IV THERAPY Flashcards
What is the role of the Boards of Nursing (BON) in IVT training?
IVT training is required before, but under BON Resolution No. 38 series of 2016, IVT training is no longer a pre-employment requirement as of Nov 19, 2016.
What does CHED Memorandum Order No. 14, S. 2009 state regarding IVT?
It incorporates basic IVT into the BSN curriculum.
What is the definition of intravenous therapy (IVT)?
The insertion of a needle or catheter into a vein to administer medication and fluids based on a physician’s prescription.
List purposes of IV therapy.
Sustains clients who can’t take substances orally, replaces water/electrolytes/nutrients, delivers larger doses of medication, and provides immediate vascular access for rapid delivery.
What are the diagnostic purposes of IV therapy?
Venous blood testing and contrast-enhanced imaging.
What are the therapeutic purposes of IV therapy?
Fluid resuscitation, medication administration, blood transfusion, and parenteral nutrition.
What are some disadvantages of IV therapy?
Risks of bleeding, infiltration, infection, allergic reactions, limits patient activities, and is costly.
Where should an IV site ideally be located?
The most distal site, starting with metacarpals; should be palpable and have suitable veins in hand, forearm, and antecubital area.
What are important considerations when choosing an IV site?
Patient’s condition, age, vein size and condition, type and duration of therapy, and hand function.
Name IV sites to avoid.
Edematous extremity, weak/traumatized/paralyzed arm, arm on mastectomy side, arm with arteriovenous fistula, infected skin.
What IV cannula is used for children and older clients with fragile veins?
A butterfly infusion set.
What size gauge is most commonly used for IV cannulas?
22 gauge.
What does a larger cannula diameter allow?
A higher fluid rate, used for rapid emergency fluid administration with sizes 14, 16, 18, and 19.
Differentiate between JP and Blake drains.
JP drain is measured in mm and is not circular; Blake drain uses French units and is circular.
What are the primary components of an IV set?
Spike end, drip chamber, roller clamp, y-site, and adapter end for attachment.
What is the purpose of an intermittent infusion device?
To maintain intravascular accessibility for intermittent administration and ensure patency with periodic flushing.
What complications can arise from IV therapy?
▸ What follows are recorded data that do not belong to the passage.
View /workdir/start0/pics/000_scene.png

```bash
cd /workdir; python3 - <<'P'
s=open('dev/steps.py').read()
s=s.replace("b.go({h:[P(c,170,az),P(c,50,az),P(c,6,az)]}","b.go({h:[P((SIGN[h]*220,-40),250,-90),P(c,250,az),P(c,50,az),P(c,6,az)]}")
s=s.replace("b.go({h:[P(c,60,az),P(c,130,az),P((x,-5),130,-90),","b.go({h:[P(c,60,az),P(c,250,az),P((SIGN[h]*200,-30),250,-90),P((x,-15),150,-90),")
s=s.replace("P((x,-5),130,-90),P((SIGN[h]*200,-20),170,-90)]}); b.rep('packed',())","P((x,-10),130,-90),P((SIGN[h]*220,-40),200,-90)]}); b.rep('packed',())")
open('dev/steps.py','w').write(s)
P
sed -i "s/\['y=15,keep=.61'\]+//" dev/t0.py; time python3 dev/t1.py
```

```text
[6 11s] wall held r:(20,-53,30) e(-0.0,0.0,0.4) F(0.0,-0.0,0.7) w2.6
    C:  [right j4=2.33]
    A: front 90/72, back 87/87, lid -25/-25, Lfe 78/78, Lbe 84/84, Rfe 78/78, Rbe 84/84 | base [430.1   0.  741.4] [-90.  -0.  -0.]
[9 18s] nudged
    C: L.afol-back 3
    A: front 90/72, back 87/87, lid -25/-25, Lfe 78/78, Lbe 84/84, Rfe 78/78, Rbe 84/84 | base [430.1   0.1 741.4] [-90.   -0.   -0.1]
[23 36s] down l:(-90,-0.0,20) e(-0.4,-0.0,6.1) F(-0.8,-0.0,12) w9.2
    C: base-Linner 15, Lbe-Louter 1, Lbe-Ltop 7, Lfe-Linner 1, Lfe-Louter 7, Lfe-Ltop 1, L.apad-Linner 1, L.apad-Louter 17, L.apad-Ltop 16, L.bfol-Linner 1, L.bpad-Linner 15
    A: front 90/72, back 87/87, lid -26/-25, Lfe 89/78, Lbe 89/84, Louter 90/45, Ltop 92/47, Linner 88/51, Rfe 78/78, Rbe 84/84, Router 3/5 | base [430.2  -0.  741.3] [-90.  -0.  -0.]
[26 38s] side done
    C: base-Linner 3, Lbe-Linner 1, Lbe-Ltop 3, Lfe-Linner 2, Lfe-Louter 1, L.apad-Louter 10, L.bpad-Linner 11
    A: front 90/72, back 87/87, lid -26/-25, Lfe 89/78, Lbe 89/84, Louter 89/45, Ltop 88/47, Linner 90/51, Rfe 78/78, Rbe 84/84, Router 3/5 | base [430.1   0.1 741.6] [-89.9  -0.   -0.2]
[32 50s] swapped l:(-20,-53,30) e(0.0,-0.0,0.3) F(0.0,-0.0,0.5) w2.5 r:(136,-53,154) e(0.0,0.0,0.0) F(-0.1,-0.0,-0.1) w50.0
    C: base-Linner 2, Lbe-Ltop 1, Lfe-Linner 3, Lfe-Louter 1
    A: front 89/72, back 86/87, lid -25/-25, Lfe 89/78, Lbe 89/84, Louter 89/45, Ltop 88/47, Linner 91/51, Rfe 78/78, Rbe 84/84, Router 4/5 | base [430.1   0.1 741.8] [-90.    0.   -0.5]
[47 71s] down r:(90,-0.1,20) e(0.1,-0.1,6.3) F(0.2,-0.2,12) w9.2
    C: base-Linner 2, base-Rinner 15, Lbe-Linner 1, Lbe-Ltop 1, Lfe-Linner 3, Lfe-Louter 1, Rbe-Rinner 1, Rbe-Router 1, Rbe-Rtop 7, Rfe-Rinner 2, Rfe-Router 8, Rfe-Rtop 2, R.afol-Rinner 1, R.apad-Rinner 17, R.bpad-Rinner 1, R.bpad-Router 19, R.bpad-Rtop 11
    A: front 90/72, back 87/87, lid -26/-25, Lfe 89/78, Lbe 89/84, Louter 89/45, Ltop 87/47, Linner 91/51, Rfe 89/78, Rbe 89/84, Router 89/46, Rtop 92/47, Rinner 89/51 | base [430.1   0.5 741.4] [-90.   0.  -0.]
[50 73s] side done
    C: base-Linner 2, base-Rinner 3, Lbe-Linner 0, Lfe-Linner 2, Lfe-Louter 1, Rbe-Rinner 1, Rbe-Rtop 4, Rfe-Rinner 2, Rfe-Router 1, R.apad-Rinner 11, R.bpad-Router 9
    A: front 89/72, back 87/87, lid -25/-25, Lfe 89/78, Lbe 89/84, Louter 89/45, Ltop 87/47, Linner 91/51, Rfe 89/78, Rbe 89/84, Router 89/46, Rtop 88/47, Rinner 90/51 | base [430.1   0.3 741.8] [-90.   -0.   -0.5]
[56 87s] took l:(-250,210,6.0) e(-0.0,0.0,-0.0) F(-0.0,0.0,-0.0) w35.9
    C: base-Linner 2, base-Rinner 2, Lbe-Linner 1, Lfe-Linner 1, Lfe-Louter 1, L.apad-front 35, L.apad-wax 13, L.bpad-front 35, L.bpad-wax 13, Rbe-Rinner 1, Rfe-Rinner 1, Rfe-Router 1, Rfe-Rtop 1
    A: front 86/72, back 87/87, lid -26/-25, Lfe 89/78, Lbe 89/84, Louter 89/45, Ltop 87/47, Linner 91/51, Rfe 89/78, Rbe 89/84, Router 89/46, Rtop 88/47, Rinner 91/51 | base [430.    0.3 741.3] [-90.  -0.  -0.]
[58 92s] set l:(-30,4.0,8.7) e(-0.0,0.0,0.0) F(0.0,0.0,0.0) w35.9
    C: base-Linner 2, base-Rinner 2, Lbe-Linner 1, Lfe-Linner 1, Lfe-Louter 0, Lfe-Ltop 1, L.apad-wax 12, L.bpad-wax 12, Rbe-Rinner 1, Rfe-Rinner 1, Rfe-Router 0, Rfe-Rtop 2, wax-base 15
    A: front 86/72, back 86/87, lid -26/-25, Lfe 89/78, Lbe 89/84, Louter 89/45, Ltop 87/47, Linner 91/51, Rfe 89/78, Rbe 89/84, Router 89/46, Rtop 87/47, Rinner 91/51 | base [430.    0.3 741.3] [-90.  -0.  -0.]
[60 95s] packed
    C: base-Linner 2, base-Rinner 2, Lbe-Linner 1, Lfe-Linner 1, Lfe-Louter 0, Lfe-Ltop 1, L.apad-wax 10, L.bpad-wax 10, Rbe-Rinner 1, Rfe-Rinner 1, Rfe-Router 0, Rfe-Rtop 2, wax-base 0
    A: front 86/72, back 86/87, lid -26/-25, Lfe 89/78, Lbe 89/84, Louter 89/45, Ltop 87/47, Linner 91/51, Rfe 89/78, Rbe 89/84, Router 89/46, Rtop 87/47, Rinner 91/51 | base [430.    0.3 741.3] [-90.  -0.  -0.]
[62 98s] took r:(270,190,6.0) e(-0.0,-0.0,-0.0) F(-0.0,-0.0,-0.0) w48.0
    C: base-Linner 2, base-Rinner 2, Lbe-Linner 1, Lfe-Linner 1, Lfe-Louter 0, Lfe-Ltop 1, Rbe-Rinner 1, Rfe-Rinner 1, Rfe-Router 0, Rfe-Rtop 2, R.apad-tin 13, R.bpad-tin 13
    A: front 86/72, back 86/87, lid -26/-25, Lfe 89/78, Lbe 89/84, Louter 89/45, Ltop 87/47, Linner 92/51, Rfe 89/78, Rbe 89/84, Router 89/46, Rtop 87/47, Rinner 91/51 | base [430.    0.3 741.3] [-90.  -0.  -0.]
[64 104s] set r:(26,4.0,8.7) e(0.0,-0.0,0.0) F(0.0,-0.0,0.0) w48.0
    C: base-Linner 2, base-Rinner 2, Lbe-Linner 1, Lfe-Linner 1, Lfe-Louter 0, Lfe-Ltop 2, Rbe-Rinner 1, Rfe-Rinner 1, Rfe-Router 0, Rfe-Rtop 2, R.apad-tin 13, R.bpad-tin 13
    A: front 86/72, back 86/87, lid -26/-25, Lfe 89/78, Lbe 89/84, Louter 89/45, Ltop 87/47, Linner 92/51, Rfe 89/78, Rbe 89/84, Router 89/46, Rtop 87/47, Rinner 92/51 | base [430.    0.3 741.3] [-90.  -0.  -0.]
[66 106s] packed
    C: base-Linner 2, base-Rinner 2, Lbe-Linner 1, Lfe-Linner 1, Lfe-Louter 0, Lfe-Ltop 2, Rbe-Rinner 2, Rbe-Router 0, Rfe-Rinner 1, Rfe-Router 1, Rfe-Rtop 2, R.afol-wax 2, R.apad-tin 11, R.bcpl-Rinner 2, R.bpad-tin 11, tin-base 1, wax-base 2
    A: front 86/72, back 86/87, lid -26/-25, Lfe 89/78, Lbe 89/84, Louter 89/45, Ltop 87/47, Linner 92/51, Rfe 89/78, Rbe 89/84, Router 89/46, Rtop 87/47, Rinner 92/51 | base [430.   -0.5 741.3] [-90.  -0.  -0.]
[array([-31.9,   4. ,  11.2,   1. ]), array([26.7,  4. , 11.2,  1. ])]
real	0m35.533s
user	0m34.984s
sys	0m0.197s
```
Infiltration, circulatory overload, superficial thrombophlebitis, air embolism, drug overload, nerve damage, speed shock, phlebitis, venous spasm, septicemia, allergic reactions, hematoma, thrombosis.
What are interventions for infiltration?
Change site and apply a cold compress.
What are interventions for circulatory overload?
Slow infusion to KVO, place in high Fowler’s position, and administer diuretics or bronchodilators as needed.
What are interventions for superficial thrombophlebitis?
Change site every 72 hrs, use a large vein for irritating fluids, stabilize venipuncture, and apply a warm compress.
What are interventions for air embolism?
Prevent IV bottle from running dry, prime tubing, and place patient in Trendelenburg position.
What are indications for IV therapy?
To maintain or correct hydration, provide parenteral nutrition, administer drugs, and transfuse blood.
What is a contraindication for IV therapy?
Administering irritant fluids or drugs through peripheral access.
What are essential components of a physician’s IV therapy prescription?
Patient’s name, solution type and amount, flow rate, drug type/dose/frequency, other factors, and MD’s signature.
What patient factors should be assessed before IV therapy?
Clinical status, diagnosis, age, dominant arm, vein condition, cannula size, solution type, and therapy duration.
What are key steps in preparing IV therapy?
Check expiration date, clarity, packaging, match label with prescription, label added medications, and check infusion pump functionality.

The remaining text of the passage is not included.